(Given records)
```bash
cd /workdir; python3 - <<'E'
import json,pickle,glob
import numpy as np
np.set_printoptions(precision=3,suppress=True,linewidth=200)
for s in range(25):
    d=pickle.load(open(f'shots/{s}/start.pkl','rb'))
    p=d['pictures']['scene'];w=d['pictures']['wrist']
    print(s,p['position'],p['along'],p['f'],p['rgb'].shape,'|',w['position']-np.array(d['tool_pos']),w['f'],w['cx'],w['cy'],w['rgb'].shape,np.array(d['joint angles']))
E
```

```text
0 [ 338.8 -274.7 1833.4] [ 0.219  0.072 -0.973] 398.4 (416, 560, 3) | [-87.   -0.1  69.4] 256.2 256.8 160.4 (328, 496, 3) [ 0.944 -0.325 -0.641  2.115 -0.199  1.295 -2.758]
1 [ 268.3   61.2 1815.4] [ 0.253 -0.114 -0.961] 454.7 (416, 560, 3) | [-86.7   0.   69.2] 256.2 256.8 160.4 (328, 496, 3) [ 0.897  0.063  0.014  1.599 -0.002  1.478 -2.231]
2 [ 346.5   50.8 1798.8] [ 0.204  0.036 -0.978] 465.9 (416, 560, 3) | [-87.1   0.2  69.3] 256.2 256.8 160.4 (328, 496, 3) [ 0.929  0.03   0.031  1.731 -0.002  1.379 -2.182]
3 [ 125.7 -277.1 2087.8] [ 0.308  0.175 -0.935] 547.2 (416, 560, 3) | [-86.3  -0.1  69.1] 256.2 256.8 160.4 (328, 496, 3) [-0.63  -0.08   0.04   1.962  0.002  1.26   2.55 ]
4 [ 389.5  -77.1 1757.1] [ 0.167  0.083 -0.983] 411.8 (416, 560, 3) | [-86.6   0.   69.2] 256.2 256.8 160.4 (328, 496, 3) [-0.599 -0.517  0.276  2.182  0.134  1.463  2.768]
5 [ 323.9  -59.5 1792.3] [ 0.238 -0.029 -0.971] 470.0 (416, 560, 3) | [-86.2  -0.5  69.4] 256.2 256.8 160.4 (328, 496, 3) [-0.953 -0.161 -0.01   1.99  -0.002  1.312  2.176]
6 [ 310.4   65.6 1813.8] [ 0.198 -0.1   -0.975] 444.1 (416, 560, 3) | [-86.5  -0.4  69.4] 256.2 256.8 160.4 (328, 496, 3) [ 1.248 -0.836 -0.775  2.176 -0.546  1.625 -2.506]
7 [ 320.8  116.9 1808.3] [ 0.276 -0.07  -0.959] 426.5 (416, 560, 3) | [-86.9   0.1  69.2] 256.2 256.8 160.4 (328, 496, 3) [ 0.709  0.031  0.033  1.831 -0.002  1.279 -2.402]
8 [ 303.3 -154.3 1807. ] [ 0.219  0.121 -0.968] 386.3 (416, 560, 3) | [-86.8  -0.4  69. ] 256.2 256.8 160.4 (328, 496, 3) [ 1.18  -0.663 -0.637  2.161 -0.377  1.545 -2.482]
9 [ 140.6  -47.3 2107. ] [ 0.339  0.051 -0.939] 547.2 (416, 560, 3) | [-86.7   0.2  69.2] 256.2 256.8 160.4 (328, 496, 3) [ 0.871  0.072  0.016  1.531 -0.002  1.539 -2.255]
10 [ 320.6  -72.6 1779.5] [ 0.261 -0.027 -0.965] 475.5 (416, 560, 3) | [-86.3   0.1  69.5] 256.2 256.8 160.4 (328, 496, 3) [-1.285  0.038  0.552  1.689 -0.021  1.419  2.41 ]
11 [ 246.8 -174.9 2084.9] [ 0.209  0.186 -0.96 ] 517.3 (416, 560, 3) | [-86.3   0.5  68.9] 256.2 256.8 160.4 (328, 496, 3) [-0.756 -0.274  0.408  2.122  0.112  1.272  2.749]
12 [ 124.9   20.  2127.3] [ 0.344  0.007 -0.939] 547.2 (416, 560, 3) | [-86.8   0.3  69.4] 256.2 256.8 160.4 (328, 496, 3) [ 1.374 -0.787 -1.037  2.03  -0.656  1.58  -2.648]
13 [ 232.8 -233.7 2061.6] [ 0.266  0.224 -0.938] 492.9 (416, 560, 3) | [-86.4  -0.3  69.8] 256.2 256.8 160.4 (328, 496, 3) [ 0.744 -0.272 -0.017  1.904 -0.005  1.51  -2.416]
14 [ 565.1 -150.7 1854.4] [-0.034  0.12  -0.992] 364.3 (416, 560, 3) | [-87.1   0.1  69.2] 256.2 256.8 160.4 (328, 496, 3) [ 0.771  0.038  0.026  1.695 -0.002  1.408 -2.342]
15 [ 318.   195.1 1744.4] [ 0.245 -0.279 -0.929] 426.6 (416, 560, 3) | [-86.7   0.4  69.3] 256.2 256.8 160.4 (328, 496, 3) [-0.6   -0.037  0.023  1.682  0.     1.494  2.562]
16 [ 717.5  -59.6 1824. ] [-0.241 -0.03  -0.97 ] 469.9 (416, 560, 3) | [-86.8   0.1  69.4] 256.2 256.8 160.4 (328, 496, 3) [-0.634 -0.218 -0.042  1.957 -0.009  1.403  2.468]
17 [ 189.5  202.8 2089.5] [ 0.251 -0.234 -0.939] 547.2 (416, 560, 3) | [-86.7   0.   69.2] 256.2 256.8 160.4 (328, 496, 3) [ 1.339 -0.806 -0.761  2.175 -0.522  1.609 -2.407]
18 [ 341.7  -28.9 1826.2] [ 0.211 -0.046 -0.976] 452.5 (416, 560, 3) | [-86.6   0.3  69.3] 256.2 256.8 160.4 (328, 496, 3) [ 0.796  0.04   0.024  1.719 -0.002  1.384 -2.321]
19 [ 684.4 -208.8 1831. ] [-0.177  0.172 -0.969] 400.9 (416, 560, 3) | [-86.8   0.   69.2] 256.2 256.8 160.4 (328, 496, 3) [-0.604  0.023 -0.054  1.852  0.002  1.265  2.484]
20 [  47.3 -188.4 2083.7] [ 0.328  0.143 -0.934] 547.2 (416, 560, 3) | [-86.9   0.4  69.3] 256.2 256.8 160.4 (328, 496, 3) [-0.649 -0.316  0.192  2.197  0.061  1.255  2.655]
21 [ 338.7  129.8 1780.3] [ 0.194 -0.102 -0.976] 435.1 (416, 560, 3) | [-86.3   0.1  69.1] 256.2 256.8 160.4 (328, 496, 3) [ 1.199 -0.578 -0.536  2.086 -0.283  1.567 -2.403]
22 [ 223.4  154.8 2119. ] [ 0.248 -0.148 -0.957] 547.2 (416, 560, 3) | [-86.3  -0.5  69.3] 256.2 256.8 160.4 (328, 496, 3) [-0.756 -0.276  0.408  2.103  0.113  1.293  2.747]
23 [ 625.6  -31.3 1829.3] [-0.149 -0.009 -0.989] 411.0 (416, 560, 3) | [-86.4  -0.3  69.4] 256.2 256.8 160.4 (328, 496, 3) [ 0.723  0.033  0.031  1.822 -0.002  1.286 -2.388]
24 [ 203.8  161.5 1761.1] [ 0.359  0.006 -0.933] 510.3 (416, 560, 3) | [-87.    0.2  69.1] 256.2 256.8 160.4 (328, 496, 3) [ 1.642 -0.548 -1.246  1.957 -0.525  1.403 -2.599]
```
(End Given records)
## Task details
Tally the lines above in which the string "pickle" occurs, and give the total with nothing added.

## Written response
2